Introduction to Blog

I launched the website and the Blog after having spoken to government officials, political analysts and security experts specializing in South Asian affairs from three continents. The feedback was uniformly consistent. The bottom line is that when Kashmiris are suffering and the world has its own set of priorities, we need to find ways to help each other. We must be realistic, go beyond polemics and demagoguery, and propose innovative ideas that will bring peace, justice and prosperity in all of Jammu and Kashmir.

The author had two reasons to create this blog. First, it was to address the question that was being asked repeatedly, especially, by journalists and other observers in the U.S., U.K., and Canada, inquiring whether the Kashmiri society was concerned about social, cultural and environmental challenges in the valley given that only political upheaval and violence were reported or highlighted by media.
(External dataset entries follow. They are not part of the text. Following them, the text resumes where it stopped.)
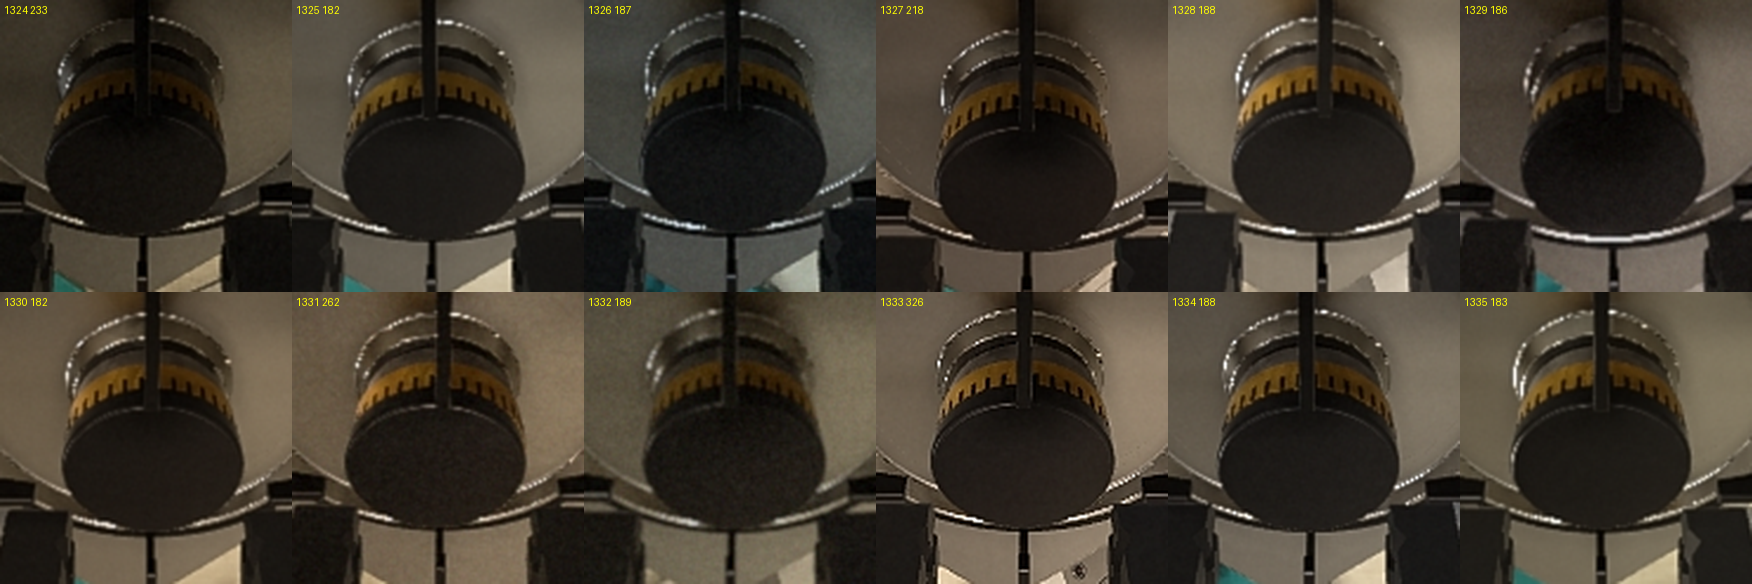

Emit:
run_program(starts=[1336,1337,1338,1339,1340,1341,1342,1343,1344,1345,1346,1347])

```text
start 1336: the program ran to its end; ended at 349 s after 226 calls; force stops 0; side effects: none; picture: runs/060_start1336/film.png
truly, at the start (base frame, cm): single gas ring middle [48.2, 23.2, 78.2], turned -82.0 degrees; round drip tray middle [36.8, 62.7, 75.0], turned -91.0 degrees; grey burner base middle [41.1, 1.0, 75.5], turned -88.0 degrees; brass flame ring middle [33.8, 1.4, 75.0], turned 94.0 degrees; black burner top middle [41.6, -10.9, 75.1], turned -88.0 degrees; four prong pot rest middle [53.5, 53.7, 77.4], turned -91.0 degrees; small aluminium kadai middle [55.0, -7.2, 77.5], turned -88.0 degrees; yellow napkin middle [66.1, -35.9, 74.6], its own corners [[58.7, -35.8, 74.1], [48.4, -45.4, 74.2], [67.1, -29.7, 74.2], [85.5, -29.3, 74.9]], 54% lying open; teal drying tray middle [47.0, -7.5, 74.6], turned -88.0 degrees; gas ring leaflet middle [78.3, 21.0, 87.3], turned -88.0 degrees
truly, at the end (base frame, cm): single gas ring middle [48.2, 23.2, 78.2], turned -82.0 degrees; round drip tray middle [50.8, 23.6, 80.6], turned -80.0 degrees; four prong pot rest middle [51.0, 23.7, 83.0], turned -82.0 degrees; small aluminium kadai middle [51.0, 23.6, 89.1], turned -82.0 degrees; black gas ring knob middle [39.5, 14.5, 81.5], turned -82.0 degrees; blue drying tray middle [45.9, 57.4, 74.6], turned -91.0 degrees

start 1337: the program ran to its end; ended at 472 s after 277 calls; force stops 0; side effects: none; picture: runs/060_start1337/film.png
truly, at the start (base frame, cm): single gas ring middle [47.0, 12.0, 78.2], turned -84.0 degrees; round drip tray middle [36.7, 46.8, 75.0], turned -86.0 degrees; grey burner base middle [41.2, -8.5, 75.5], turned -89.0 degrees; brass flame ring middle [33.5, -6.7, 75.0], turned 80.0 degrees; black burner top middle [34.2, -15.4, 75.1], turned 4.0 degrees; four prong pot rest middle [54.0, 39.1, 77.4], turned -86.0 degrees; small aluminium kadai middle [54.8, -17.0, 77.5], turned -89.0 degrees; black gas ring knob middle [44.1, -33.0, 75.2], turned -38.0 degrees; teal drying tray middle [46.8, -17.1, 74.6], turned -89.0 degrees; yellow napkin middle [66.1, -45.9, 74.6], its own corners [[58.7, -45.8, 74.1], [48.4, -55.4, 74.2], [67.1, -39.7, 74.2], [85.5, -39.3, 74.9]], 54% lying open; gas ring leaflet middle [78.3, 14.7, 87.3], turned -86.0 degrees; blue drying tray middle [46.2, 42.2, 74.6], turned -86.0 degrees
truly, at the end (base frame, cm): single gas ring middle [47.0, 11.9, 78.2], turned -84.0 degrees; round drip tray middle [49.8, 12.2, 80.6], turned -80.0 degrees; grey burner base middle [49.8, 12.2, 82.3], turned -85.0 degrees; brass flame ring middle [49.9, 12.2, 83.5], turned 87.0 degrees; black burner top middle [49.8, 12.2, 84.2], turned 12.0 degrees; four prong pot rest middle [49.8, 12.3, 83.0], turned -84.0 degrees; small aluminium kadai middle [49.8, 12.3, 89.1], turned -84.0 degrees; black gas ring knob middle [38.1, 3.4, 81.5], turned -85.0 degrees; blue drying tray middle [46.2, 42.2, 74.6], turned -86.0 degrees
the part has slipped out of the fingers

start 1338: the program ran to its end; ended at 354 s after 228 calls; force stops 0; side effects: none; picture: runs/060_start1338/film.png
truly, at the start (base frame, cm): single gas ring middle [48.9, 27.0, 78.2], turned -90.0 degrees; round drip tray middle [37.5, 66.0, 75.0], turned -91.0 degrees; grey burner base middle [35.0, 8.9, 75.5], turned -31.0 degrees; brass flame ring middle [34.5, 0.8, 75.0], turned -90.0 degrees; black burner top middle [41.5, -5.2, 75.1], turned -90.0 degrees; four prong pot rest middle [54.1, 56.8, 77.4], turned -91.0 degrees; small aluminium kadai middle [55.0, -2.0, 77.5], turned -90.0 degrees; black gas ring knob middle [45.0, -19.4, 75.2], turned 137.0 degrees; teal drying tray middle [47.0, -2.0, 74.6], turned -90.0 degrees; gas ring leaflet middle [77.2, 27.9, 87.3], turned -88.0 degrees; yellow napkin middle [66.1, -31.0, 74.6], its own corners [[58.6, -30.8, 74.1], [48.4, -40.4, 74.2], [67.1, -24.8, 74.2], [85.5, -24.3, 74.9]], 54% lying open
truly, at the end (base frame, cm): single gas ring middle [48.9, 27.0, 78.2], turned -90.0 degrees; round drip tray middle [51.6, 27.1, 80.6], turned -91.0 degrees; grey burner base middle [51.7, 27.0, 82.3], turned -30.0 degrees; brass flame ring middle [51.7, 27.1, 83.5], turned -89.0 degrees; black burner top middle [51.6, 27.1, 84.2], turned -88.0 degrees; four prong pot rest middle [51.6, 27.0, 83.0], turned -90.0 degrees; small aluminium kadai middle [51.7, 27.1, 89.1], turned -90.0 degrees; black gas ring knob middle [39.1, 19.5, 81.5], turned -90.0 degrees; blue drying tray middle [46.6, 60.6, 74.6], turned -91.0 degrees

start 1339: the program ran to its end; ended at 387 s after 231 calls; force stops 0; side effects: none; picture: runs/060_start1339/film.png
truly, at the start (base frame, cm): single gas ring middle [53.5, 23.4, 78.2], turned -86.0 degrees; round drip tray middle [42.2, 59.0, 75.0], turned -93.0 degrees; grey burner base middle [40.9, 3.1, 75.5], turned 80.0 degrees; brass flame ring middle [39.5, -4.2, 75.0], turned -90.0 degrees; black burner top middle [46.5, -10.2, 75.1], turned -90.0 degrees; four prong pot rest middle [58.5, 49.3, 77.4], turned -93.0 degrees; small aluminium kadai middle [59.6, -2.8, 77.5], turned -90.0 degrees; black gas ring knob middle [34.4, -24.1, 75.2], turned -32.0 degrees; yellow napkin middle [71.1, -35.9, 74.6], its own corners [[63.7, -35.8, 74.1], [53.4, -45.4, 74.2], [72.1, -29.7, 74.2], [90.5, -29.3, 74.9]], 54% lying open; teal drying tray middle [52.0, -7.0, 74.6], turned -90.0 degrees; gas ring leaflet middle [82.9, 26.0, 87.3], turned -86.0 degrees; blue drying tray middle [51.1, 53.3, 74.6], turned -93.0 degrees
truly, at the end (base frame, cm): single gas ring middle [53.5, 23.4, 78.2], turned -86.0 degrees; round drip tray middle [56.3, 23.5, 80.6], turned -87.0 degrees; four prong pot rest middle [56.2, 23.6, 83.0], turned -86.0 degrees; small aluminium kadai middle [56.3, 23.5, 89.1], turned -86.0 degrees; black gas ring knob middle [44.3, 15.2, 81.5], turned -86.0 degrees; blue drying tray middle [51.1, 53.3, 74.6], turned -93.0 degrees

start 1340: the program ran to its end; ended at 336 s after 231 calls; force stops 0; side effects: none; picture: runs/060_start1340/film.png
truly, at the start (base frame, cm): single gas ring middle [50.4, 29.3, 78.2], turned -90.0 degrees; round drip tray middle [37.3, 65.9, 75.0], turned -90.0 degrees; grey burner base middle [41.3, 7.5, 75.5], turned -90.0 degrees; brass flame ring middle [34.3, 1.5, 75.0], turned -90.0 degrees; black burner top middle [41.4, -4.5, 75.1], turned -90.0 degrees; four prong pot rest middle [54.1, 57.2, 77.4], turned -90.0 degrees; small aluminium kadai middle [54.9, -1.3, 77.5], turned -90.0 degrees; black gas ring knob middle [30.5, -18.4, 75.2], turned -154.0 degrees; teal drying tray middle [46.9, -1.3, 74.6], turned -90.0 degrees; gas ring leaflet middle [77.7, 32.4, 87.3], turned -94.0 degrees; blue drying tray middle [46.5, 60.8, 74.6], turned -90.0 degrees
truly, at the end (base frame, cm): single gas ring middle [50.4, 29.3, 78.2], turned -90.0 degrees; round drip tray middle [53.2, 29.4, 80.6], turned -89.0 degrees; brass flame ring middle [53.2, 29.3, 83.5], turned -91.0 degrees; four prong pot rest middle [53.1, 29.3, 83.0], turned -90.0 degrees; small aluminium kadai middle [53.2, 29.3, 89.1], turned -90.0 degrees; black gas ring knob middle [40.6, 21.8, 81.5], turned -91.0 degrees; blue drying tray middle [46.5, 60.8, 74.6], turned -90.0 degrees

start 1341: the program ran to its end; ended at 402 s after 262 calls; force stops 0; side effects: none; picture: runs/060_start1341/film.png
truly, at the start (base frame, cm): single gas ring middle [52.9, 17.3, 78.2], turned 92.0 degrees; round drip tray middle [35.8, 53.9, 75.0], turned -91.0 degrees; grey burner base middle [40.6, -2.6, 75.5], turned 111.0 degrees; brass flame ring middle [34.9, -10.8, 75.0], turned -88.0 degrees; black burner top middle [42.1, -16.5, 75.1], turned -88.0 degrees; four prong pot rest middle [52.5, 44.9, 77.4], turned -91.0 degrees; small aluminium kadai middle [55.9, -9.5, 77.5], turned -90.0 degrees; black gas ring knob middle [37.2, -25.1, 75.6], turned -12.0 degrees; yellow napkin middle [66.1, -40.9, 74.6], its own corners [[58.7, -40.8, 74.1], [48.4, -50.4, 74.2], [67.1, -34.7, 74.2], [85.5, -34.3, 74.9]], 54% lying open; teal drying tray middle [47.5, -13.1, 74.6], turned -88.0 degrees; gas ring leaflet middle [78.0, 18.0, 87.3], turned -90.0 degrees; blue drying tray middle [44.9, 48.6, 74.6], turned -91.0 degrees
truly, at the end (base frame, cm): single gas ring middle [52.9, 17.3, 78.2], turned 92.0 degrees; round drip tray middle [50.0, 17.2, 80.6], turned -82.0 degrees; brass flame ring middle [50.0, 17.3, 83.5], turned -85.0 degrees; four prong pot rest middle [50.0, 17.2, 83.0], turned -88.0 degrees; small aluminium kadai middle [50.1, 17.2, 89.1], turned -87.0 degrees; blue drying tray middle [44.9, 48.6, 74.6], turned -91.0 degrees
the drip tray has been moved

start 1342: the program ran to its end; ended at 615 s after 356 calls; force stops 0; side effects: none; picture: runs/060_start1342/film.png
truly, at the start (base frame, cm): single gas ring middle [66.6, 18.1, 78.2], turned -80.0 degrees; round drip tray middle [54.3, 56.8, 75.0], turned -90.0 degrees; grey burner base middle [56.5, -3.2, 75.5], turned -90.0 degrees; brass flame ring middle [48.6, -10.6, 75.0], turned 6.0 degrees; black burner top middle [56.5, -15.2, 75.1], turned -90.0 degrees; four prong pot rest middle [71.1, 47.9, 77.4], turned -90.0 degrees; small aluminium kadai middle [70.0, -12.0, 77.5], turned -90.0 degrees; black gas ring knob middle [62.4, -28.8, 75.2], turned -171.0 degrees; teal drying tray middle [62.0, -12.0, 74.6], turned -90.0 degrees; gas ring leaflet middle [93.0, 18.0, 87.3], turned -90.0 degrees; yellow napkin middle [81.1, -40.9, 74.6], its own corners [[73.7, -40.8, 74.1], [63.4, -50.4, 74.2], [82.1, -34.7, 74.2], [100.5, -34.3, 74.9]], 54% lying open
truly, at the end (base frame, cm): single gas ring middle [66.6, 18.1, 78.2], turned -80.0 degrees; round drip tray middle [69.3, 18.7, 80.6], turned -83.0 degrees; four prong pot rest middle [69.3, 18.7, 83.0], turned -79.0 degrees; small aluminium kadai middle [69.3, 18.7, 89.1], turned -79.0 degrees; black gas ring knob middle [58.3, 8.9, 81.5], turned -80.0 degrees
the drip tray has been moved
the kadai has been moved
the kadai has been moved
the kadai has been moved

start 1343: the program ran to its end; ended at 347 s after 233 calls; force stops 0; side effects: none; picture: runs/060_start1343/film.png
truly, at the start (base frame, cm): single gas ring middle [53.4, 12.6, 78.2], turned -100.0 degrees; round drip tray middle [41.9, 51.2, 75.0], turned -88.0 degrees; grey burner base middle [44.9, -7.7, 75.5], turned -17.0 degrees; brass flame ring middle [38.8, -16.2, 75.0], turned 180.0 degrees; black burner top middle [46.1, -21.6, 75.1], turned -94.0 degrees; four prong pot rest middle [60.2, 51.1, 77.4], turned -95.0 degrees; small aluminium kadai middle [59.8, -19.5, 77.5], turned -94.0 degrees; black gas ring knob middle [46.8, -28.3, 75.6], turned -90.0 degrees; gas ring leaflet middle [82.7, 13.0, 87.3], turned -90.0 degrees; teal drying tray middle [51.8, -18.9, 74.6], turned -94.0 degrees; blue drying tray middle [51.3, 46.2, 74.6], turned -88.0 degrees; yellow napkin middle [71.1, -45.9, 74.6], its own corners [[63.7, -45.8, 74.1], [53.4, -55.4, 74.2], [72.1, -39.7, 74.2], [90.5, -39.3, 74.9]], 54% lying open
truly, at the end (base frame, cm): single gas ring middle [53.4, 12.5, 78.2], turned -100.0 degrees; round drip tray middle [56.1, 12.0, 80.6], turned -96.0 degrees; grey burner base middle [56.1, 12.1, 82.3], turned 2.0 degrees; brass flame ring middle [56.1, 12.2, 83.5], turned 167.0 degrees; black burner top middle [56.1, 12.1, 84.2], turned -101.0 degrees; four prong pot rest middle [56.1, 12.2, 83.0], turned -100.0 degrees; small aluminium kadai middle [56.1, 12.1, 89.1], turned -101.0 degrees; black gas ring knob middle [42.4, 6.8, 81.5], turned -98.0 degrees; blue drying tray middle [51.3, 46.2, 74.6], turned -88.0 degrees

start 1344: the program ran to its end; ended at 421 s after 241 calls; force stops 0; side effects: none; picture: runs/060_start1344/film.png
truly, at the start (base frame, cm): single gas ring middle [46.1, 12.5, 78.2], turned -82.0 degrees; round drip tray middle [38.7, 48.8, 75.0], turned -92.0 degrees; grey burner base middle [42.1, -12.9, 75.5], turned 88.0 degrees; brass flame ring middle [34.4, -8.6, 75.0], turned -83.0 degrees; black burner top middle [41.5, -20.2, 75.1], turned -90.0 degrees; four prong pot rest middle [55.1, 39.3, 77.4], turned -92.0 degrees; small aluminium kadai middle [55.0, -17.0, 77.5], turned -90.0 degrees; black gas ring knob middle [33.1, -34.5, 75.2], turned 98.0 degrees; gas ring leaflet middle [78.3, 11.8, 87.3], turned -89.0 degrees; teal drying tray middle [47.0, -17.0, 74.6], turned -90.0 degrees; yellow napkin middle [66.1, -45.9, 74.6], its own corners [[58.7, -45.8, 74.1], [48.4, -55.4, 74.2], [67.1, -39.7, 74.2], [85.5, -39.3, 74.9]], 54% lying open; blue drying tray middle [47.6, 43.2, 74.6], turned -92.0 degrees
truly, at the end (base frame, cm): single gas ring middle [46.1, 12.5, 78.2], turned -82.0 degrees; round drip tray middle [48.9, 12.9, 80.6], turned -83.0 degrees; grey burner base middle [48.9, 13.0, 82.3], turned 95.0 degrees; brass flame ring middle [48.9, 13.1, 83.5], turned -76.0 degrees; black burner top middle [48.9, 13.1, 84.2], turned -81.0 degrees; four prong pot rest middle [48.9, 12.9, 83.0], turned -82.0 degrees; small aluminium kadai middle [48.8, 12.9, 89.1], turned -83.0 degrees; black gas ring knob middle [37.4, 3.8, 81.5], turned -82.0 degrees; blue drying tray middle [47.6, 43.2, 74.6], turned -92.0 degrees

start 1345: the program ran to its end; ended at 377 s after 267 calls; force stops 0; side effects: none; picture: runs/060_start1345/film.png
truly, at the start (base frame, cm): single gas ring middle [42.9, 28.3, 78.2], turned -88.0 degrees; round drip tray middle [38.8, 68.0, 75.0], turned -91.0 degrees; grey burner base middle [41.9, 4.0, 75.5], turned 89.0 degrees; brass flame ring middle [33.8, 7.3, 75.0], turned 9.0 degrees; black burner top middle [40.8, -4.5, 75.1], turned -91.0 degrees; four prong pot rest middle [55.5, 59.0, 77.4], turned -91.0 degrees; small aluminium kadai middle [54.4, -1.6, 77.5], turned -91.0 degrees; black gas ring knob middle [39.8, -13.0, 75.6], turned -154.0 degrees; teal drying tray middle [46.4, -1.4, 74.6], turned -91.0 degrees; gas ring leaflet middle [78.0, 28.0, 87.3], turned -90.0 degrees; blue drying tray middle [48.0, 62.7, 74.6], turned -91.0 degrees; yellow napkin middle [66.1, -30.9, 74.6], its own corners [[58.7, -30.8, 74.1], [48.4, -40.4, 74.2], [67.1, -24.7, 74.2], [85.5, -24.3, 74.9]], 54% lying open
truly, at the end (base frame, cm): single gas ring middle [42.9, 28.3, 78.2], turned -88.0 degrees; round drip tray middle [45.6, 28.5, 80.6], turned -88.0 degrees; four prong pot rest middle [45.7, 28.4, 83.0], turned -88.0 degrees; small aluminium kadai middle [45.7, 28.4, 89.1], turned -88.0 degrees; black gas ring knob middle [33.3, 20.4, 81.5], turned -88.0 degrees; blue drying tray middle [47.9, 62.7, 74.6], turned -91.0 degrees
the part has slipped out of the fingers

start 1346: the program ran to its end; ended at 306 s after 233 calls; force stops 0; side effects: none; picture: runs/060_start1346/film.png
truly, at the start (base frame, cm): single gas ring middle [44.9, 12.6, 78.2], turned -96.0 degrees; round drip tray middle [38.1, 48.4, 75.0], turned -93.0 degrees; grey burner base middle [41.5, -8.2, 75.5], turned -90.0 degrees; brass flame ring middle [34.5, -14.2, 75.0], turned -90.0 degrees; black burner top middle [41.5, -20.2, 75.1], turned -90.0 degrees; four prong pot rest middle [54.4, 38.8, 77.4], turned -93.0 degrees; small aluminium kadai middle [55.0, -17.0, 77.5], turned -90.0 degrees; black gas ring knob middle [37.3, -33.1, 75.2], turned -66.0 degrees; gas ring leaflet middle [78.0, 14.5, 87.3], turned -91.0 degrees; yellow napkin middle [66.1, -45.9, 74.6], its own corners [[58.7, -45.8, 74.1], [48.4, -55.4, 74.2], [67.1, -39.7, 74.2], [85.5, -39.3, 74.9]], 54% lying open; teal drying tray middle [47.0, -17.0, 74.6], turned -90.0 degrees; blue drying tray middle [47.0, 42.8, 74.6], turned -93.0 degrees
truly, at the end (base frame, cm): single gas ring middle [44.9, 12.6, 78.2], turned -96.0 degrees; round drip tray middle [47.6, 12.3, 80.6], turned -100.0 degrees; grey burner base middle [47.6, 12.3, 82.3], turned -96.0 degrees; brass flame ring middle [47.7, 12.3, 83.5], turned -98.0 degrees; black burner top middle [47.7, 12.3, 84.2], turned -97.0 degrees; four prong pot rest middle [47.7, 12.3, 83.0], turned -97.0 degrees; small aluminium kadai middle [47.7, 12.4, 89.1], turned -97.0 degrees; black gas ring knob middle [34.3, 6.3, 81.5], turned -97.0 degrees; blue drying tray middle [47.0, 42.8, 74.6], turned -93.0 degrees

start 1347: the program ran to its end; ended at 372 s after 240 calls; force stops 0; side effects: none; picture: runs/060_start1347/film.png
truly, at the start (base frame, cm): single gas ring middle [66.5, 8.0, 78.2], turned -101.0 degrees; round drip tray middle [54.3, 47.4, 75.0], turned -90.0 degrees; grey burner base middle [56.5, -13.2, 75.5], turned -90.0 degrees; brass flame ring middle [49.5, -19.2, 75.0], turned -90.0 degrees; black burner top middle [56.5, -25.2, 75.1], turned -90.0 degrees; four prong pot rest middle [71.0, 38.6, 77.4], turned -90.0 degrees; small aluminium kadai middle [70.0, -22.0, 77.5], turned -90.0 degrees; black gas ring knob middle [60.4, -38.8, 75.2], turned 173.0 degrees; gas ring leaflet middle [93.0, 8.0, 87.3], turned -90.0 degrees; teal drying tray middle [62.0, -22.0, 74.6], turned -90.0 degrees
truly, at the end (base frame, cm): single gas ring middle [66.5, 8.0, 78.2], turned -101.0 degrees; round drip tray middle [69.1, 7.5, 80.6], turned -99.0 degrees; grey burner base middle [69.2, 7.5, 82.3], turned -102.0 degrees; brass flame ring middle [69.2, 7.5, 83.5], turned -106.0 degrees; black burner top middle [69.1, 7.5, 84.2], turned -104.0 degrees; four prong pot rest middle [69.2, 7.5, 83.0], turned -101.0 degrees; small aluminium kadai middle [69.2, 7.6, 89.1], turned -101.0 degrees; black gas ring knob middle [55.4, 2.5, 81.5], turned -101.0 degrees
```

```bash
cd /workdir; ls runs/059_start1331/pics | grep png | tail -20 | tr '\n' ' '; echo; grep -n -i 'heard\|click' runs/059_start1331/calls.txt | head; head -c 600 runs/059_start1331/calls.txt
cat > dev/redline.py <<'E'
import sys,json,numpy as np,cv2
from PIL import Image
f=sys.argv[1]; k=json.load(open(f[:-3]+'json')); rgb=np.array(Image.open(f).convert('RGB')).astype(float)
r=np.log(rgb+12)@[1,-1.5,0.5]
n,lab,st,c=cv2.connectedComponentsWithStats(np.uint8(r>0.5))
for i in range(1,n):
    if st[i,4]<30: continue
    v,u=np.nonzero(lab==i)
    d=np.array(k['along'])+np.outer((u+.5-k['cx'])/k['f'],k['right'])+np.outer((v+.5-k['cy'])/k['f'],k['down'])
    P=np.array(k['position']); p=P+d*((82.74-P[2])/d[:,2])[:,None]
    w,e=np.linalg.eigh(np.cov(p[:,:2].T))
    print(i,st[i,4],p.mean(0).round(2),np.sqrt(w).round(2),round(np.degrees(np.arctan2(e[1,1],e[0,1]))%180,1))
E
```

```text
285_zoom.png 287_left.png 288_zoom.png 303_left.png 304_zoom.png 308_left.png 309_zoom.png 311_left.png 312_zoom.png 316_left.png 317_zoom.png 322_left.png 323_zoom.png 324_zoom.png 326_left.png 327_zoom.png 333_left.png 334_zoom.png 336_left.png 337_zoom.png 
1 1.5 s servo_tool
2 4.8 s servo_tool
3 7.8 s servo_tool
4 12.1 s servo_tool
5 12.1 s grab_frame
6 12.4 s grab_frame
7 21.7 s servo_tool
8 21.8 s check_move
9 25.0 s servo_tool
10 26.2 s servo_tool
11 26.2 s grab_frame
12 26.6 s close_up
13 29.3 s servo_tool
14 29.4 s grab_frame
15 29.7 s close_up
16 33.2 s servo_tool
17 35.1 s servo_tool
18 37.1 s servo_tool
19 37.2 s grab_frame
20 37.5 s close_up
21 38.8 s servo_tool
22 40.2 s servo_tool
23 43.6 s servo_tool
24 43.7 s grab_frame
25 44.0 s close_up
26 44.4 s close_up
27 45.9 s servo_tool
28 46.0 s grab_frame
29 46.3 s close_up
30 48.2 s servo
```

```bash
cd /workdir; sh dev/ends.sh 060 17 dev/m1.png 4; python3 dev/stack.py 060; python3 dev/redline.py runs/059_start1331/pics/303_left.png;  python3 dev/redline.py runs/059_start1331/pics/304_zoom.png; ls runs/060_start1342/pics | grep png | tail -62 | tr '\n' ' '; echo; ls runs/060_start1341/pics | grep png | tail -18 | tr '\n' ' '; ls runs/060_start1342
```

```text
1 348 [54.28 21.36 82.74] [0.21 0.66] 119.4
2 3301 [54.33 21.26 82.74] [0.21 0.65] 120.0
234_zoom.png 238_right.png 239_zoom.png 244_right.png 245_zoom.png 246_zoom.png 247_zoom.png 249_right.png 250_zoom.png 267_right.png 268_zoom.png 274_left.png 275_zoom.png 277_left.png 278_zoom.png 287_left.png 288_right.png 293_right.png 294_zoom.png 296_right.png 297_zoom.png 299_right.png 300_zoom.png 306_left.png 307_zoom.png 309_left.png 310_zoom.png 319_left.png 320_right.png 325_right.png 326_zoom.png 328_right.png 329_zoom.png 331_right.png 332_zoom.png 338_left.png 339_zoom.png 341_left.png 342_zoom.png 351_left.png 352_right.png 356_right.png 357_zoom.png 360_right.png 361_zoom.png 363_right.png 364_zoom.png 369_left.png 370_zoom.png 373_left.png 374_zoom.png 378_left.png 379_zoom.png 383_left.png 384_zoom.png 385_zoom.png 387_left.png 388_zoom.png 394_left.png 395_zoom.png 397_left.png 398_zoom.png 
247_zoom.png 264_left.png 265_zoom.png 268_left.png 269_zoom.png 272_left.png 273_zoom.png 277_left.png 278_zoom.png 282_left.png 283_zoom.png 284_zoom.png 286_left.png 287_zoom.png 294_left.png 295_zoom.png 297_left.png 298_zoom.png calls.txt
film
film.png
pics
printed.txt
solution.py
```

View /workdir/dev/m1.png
Second, the author has covered the entire spectrum of societal issues and challenges facing Kashmiri people over an 8-year period with the exception of politics given that politics gets all the exposure at the expense of REAL CHALLENGES that will likely result in irreversible degradation in the quality of life and the standard of living for future generations of Kashmiris to come.

The author stopped adding additional material to the Blog once it was felt that most, if not all, concerns, challenges and issues facing the Kashmiri society are cataloged in the Blog. There are over 1900 entries in the Blog and most commentaries include short biographical sketches of authors to bring readers close to the essence of Kashmir. Unfortunately, the 8-year assessment also indicates that neither Kashmiri civil society, nor intellectuals or political leadership have any inclination or enthusiasm in pursuing issues that do not coincide with their vested political agendas. What it means for the future of Kashmiri children and their children is unfathomable. But the evidence is all laid out.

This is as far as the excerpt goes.